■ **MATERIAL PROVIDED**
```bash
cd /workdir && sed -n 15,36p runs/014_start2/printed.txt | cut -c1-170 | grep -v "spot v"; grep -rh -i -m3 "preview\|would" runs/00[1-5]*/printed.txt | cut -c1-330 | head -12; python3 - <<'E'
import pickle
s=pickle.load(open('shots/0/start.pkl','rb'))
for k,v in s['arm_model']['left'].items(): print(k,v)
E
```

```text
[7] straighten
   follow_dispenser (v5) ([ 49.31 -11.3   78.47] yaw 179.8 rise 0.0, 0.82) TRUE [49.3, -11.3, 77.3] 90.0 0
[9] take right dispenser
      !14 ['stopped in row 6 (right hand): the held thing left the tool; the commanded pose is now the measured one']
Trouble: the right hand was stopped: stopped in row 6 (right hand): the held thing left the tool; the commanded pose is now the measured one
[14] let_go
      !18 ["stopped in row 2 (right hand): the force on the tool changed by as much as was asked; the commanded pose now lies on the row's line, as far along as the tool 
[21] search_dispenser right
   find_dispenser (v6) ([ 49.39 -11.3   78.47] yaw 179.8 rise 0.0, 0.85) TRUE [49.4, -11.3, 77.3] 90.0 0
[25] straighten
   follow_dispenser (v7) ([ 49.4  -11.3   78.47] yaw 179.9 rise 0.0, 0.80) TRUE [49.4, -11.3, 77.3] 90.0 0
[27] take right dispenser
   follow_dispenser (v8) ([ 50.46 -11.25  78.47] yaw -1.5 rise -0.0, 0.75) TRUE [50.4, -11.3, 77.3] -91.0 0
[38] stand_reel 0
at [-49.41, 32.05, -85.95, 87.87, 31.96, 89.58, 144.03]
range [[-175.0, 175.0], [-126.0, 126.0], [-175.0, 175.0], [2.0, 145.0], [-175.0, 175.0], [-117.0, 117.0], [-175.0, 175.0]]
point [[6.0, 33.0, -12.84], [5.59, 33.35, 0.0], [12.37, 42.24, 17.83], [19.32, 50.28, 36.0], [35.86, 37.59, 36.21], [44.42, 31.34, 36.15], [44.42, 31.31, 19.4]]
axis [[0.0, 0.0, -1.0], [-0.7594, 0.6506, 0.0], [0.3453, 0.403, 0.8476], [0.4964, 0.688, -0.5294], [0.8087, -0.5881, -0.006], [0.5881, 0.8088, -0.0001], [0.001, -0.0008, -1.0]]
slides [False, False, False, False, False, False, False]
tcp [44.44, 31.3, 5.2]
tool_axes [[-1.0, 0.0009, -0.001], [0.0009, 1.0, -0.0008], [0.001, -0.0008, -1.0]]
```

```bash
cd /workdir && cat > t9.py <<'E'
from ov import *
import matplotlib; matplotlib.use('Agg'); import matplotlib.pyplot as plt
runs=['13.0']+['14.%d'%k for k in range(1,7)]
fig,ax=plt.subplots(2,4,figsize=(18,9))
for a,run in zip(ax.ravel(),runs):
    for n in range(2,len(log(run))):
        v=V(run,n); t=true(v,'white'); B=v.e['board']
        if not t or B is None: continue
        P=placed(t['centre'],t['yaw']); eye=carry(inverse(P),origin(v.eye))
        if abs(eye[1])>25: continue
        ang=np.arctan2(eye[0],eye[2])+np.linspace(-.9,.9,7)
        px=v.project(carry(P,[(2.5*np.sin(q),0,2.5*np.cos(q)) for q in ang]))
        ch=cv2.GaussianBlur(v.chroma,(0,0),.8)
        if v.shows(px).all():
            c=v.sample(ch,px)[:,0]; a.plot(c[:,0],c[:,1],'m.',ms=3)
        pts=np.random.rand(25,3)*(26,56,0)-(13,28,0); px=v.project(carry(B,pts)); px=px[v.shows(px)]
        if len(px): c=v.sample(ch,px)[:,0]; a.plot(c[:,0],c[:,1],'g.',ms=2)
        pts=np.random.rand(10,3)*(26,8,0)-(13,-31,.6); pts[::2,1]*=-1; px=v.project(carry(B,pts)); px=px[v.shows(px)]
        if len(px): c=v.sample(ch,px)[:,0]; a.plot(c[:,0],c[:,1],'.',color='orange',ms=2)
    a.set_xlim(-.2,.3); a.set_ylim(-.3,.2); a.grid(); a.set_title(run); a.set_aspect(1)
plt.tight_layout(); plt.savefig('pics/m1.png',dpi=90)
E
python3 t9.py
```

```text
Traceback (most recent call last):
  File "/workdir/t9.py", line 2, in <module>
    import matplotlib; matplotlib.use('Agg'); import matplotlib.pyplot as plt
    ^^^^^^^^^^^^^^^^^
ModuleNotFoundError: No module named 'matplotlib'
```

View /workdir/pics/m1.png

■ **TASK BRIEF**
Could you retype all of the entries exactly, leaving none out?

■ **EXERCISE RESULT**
```bash
cd /workdir && sed -n 15,36p runs/014_start2/printed.txt | cut -c1-170 | grep -v "spot v"; grep -rh -i -m3 "preview\|would" runs/00[1-5]*/printed.txt | cut -c1-330 | head -12; python3 - <<'E'
import pickle
s=pickle.load(open('shots/0/start.pkl','rb'))
for k,v in s['arm_model']['left'].items(): print(k,v)
E
```

```text
[7] straighten
   follow_dispenser (v5) ([ 49.31 -11.3   78.47] yaw 179.8 rise 0.0, 0.82) TRUE [49.3, -11.3, 77.3] 90.0 0
[9] take right dispenser
      !14 ['stopped in row 6 (right hand): the held thing left the tool; the commanded pose is now the measured one']
Trouble: the right hand was stopped: stopped in row 6 (right hand): the held thing left the tool; the commanded pose is now the measured one
[14] let_go
      !18 ["stopped in row 2 (right hand): the force on the tool changed by as much as was asked; the commanded pose now lies on the row's line, as far along as the tool 
[21] search_dispenser right
   find_dispenser (v6) ([ 49.39 -11.3   78.47] yaw 179.8 rise 0.0, 0.85) TRUE [49.4, -11.3, 77.3] 90.0 0
[25] straighten
   follow_dispenser (v7) ([ 49.4  -11.3   78.47] yaw 179.9 rise 0.0, 0.80) TRUE [49.4, -11.3, 77.3] 90.0 0
[27] take right dispenser
   follow_dispenser (v8) ([ 50.46 -11.25  78.47] yaw -1.5 rise -0.0, 0.75) TRUE [50.4, -11.3, 77.3] -91.0 0
[38] stand_reel 0
at [-49.41, 32.05, -85.95, 87.87, 31.96, 89.58, 144.03]
range [[-175.0, 175.0], [-126.0, 126.0], [-175.0, 175.0], [2.0, 145.0], [-175.0, 175.0], [-117.0, 117.0], [-175.0, 175.0]]
point [[6.0, 33.0, -12.84], [5.59, 33.35, 0.0], [12.37, 42.24, 17.83], [19.32, 50.28, 36.0], [35.86, 37.59, 36.21], [44.42, 31.34, 36.15], [44.42, 31.31, 19.4]]
axis [[0.0, 0.0, -1.0], [-0.7594, 0.6506, 0.0], [0.3453, 0.403, 0.8476], [0.4964, 0.688, -0.5294], [0.8087, -0.5881, -0.006], [0.5881, 0.8088, -0.0001], [0.001, -0.0008, -1.0]]
slides [False, False, False, False, False, False, False]
tcp [44.44, 31.3, 5.2]
tool_axes [[-1.0, 0.0009, -0.001], [0.0009, 1.0, -0.0008], [0.001, -0.0008, -1.0]]
```

```bash
cd /workdir && cat > t9.py <<'E'
from ov import *
import matplotlib; matplotlib.use('Agg'); import matplotlib.pyplot as plt
runs=['13.0']+['14.%d'%k for k in range(1,7)]
fig,ax=plt.subplots(2,4,figsize=(18,9))
for a,run in zip(ax.ravel(),runs):
    for n in range(2,len(log(run))):
        v=V(run,n); t=true(v,'white'); B=v.e['board']
        if not t or B is None: continue
        P=placed(t['centre'],t['yaw']); eye=carry(inverse(P),origin(v.eye))
        if abs(eye[1])>25: continue
        ang=np.arctan2(eye[0],eye[2])+np.linspace(-.9,.9,7)
        px=v.project(carry(P,[(2.5*np.sin(q),0,2.5*np.cos(q)) for q in ang]))
        ch=cv2.GaussianBlur(v.chroma,(0,0),.8)
        if v.shows(px).all():
            c=v.sample(ch,px)[:,0]; a.plot(c[:,0],c[:,1],'m.',ms=3)
        pts=np.random.rand(25,3)*(26,56,0)-(13,28,0); px=v.project(carry(B,pts)); px=px[v.shows(px)]
        if len(px): c=v.sample(ch,px)[:,0]; a.plot(c[:,0],c[:,1],'g.',ms=2)
        pts=np.random.rand(10,3)*(26,8,0)-(13,-31,.6); pts[::2,1]*=-1; px=v.project(carry(B,pts)); px=px[v.shows(px)]
        if len(px): c=v.sample(ch,px)[:,0]; a.plot(c[:,0],c[:,1],'.',color='orange',ms=2)
    a.set_xlim(-.2,.3); a.set_ylim(-.3,.2); a.grid(); a.set_title(run); a.set_aspect(1)
plt.tight_layout(); plt.savefig('pics/m1.png',dpi=90)
E
python3 t9.py
```

```text
Traceback (most recent call last):
  File "/workdir/t9.py", line 2, in <module>
    import matplotlib; matplotlib.use('Agg'); import matplotlib.pyplot as plt
    ^^^^^^^^^^^^^^^^^
ModuleNotFoundError: No module named 'matplotlib'
```

View /workdir/pics/m1.png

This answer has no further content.